Is the rebound from the Qwikster debacle going qwikly for Netflix?
Based on two new pieces of Netflix news, it appears that all of the customers that Reed Hastings and company had angered are starting to forgive the company for its infamous price hike in July 2011 and aborted Qwikster launch in October.
First, we have a customer satisfaction survey from customer analytics firm ForeSee, which found that Netflix's satisfaction levels are creeping up from lows the company experienced in 2011. Considering that ForeSee measured Netflix as the "biggest loser in customer satisfaction" of all online retailers in 2011, the company's gains, however modest, have to be taken as good news.
Second, and more tellingly, is this quote from Netflix CFO David Wells at the J.P. Morgan Technology, Media and Telecom Conference (yes, the same one where Verizon CFO Fran Shammo spilled the beans on his company's plans to end grandfathered unlimited plans -- busy conference this year!). Apparently, Netflix is winning back customers in droves, and many of those customers are returning after having left in righteous anger over the price hike and/or Qwikster debacles. Here's the money quote by Wells from the Wednesday session, as transcribed by John Biggs at TechCrunch:
...the improvements in retention and our growth in Q1 and Q2 since Q3 and Q4 of last year make us feel pretty good. Rejoined or folks rejoining the service still remain about a third of our new subscribers that are coming in.

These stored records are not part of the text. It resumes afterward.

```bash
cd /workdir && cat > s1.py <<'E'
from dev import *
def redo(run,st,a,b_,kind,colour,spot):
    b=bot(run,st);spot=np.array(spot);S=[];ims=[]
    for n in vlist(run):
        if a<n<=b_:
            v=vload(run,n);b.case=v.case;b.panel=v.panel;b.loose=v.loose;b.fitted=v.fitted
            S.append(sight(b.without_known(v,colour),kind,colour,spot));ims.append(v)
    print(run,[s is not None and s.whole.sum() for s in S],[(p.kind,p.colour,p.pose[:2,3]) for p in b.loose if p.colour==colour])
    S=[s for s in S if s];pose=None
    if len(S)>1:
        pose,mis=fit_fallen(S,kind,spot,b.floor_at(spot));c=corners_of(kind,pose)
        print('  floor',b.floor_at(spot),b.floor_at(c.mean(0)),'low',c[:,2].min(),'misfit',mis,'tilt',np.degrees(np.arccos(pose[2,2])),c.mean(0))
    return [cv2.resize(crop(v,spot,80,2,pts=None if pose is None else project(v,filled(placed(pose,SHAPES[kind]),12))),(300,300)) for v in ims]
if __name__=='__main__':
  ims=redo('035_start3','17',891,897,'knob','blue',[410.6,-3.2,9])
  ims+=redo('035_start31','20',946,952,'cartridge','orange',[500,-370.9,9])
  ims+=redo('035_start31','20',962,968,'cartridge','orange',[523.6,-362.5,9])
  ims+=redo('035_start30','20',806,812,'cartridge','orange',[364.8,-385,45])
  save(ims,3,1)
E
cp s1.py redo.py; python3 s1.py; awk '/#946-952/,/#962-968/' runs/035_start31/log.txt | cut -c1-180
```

Even streaming-only subscriptions, who should not have faced an impact, reacted to last year. We think that’s a result of the negative PR, the swirl that was around the brand and the company will dissipate over time.
From the numbers Wells is giving -- that a full third of new sign-ups are returning customers -- it seems like that "negative PR swirl" is already dissipating. Remember that in Fall 2011, after the price hike, Netflix reported a larger drop in subscribers than it had anticipated -- and it had already anticipated a pretty large drop in subscribers. The reason: Subscribers hated the pricing changes and let Netflix know how they felt by taking their money elsewhere.
"Our primary issue," wrote Wells and CEO Reed Hastings in a letter to investors, "is many of our long-term members felt shocked by the pricing changes, and more of them have expressed that by canceling Netflix than we expected."
Now, they're coming back. Perhaps we are forgiving Netflix, or realizing that the other options are either less satisfying or far more expensive. The acquisition of "Arrested Development," Season 4, didn't hurt, nor does its ongoing tiff with much-loathed cable giant Comcast. Whatever it is, old subscribers are on their way back to the streaming service; perhaps Netflix should change its motto to "Forgive and Forget."